The company said that the number of passengers it carried in March was 48% lower than the same month last year.

Image: Shutterstock/Rebius

RYANAIR HAS SAID it expects to carry “minimal if any” traffic this April and May as the coronavirus pandemic forces its fleet to stay largely grounded.

Both depressed demand and government restrictions have forced Ryanair to stop flying, slashing the number of passengers it carries.

The company said that the number of passengers it carried in March was 48% lower than the same month last year.

It is currently flying less than 20 daily flights, compared to its usual 2,500.
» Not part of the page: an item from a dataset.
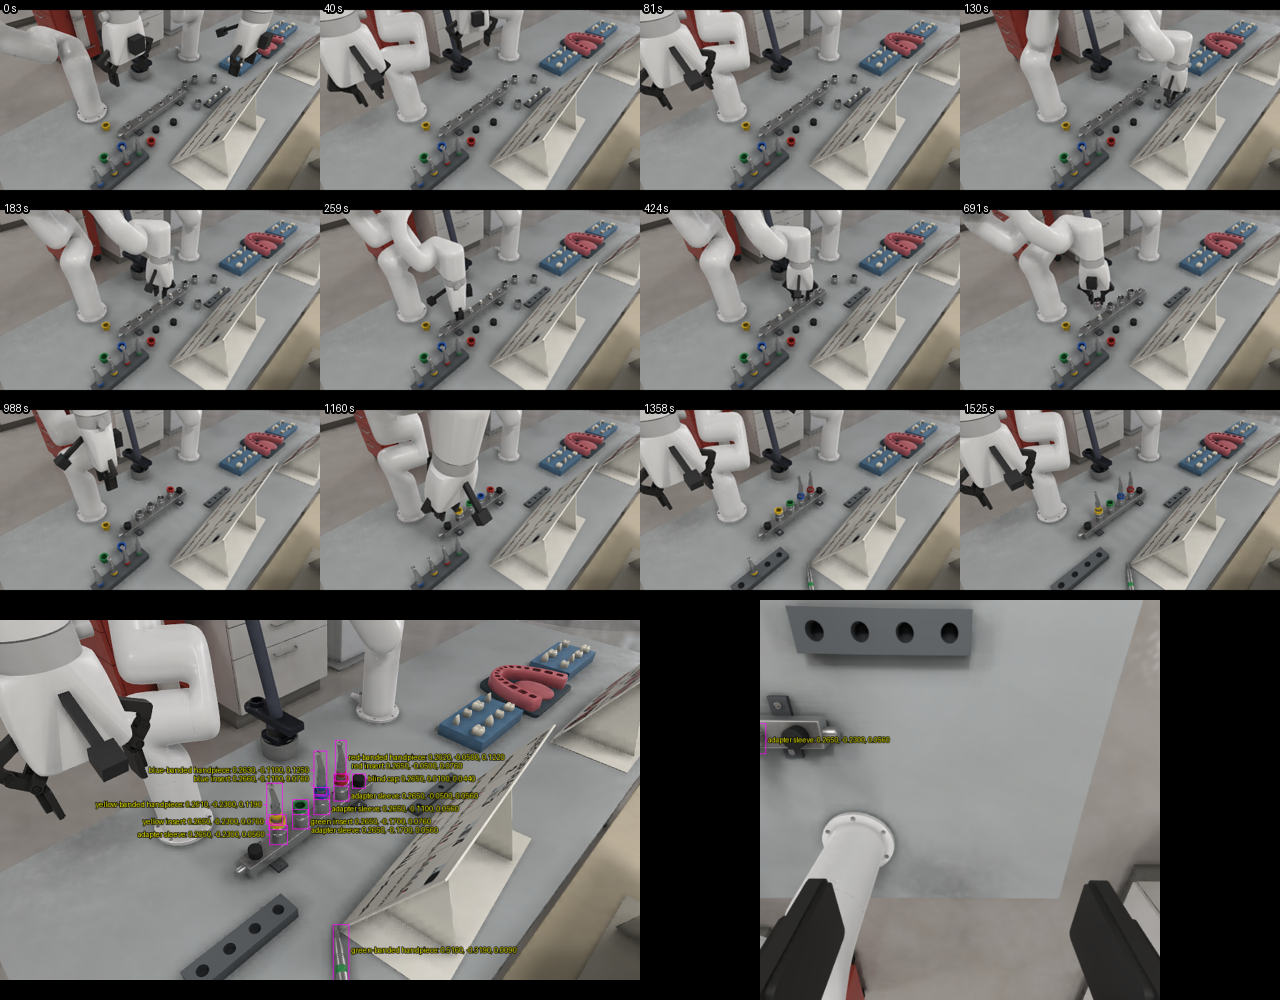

It operated 33,000 scheduled flights in March, carrying 5.7 million passengers, though 64,000 flights had been budgeted.

The budget carrier revealed it would not be able to give guidance for the next financial year and warned that its profit was likely to be in the lower end of guidance for the 12 months that just ended.

It expects pre-exceptional profit after tax will fall between 950 million and one billion euros in the 2020 financial year, which ran until March 31.

“This is due to the response of EU governments to the spread of the Covid-19 virus, which have since mid-March included widespread flight bans and travel restrictions which have closed Europe’s skies to all but a tiny number of rescue and medical flights,” the company told shareholders on Friday.

In the last 12 months, about 149 million passengers took a Ryanair flight, a 4% rise on the year before, even though the company was on track to carry 154 million as late as the beginning of March. This was before the worst of the pandemic hit Europe.

The airline said: “Due to widespread EU government flight bans and restrictions, Ryanair expects to carry minimal if any traffic during the months of April and May.

“Ryanair Group Airlines continue to work with EU governments to maintain minimum flight links for emergency reasons and to operate rescue and medical flights when requested to do so.”